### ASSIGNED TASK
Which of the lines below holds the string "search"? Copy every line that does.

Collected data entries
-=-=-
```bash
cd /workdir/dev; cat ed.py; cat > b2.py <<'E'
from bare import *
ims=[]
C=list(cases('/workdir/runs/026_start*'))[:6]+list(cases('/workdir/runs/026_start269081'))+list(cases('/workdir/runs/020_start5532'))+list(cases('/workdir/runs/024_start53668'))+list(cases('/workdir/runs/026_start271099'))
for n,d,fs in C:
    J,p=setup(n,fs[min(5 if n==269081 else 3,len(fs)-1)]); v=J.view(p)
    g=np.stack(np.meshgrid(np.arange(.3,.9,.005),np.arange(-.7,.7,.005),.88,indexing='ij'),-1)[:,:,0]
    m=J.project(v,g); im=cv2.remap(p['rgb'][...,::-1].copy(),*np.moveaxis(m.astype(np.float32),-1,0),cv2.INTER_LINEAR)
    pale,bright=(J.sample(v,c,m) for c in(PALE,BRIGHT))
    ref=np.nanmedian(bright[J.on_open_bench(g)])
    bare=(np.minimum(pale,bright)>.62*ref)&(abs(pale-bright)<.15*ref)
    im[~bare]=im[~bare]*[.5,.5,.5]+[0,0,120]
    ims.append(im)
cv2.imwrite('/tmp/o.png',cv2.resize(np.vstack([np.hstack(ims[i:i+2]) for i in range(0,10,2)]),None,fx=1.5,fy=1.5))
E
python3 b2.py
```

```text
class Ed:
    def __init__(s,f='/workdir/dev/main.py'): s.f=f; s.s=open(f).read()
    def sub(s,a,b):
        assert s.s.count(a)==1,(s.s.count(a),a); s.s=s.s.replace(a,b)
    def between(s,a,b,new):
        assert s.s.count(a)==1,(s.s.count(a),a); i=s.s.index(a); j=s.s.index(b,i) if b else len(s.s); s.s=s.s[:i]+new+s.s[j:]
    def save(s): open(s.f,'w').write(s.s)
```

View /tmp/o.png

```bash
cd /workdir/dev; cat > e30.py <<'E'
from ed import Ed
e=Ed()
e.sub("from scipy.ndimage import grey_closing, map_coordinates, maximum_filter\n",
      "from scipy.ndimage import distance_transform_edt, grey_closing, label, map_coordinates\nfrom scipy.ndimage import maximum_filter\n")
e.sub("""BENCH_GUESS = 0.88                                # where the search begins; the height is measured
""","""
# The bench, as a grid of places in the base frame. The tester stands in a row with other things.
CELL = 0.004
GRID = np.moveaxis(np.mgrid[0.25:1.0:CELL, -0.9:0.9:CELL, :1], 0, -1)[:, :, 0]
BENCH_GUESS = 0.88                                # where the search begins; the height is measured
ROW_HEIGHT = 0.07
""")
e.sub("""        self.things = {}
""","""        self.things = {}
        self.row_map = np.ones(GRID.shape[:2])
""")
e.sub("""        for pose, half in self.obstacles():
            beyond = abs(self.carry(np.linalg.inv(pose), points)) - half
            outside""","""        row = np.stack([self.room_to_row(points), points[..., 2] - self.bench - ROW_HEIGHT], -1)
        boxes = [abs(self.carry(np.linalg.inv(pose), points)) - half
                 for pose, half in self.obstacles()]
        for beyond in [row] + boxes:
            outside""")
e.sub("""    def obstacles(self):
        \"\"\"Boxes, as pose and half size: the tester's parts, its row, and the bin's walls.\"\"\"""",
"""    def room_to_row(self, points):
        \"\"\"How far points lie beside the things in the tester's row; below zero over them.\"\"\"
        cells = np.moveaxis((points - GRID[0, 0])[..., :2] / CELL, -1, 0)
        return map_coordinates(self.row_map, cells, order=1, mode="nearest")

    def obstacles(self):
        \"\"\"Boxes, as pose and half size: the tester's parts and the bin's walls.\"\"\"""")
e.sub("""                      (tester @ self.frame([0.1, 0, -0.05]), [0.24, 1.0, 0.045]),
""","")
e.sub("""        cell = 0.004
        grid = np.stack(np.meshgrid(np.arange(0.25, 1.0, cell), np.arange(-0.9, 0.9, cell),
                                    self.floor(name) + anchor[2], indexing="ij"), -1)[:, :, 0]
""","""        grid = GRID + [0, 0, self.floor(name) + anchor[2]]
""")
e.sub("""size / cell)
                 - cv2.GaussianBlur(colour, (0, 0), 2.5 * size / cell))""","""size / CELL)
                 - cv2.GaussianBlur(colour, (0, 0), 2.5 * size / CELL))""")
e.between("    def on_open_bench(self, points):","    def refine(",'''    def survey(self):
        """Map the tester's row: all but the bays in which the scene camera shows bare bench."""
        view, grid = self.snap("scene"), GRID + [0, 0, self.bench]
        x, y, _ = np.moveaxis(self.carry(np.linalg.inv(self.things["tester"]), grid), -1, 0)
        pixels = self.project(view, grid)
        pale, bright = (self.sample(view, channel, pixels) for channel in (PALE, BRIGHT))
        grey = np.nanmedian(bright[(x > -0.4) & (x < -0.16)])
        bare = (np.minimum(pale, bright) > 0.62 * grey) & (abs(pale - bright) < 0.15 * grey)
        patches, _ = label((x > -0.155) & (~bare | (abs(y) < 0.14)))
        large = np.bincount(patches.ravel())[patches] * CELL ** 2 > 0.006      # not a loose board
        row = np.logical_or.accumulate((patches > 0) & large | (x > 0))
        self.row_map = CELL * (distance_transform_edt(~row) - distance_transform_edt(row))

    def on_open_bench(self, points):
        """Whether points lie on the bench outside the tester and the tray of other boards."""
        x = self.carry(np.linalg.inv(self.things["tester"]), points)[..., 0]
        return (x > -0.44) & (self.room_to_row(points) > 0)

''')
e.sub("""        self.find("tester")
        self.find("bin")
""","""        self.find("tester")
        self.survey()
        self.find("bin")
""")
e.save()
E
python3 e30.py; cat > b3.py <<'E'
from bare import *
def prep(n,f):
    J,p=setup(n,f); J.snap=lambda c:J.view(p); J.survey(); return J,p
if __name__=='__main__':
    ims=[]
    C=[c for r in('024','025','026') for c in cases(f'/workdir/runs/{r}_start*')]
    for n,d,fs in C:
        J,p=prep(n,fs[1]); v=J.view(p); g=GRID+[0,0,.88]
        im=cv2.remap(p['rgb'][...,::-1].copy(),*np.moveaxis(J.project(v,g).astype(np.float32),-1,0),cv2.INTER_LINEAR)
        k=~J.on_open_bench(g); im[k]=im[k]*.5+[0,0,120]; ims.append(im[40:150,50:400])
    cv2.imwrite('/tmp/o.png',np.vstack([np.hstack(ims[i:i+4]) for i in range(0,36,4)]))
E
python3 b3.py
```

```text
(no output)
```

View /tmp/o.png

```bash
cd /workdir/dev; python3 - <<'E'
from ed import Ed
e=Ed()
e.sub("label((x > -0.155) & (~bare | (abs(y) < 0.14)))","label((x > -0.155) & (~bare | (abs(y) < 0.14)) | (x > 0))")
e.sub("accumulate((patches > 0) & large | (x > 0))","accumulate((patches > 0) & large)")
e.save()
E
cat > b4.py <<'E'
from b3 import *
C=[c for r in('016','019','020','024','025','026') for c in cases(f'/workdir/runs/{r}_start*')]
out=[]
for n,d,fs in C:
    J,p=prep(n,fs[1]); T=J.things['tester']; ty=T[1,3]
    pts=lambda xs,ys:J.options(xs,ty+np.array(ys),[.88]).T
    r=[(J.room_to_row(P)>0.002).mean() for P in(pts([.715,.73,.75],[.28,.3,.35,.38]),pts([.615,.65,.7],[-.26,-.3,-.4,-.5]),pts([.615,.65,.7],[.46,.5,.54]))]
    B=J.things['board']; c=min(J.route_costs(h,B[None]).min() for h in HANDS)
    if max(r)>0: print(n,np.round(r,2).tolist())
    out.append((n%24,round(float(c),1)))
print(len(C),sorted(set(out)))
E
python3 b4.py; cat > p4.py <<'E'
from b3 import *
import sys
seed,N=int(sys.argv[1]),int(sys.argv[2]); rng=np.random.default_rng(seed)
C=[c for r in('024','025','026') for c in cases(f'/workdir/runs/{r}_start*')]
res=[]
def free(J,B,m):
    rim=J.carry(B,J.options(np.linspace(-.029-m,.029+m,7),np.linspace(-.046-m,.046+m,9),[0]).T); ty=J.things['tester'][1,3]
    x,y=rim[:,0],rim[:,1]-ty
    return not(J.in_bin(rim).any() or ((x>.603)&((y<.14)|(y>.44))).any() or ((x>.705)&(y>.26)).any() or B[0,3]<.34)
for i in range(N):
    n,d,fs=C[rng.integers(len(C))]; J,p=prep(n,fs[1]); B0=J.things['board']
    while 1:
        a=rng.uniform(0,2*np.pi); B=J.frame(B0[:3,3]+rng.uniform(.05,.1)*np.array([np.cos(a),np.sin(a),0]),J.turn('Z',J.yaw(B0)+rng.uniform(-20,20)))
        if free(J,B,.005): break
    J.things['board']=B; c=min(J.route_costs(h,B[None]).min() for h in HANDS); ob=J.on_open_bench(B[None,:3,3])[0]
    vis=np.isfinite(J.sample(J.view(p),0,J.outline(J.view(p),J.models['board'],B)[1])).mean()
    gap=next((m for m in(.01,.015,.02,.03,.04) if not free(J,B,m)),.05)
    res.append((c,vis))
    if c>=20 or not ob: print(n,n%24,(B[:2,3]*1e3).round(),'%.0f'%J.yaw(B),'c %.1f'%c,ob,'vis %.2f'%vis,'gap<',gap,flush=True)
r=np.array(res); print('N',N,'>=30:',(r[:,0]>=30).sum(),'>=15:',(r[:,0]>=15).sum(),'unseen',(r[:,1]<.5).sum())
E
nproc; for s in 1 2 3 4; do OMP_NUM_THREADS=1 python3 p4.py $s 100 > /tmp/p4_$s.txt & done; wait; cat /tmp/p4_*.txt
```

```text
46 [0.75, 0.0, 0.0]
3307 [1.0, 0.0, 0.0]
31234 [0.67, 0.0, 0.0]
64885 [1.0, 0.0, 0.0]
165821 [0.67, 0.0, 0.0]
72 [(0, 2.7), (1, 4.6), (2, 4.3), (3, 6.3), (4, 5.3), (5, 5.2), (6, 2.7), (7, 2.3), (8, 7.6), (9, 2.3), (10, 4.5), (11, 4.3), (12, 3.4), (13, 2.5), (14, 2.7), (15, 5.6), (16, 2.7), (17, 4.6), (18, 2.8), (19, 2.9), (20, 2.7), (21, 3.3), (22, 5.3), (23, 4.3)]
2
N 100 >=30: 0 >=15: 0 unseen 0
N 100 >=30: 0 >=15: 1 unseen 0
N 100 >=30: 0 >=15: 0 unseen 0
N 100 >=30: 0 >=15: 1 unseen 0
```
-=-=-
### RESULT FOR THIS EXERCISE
e.sub("""BENCH_GUESS = 0.88                                # where the search begins; the height is measured
BENCH_GUESS = 0.88                                # where the search begins; the height is measured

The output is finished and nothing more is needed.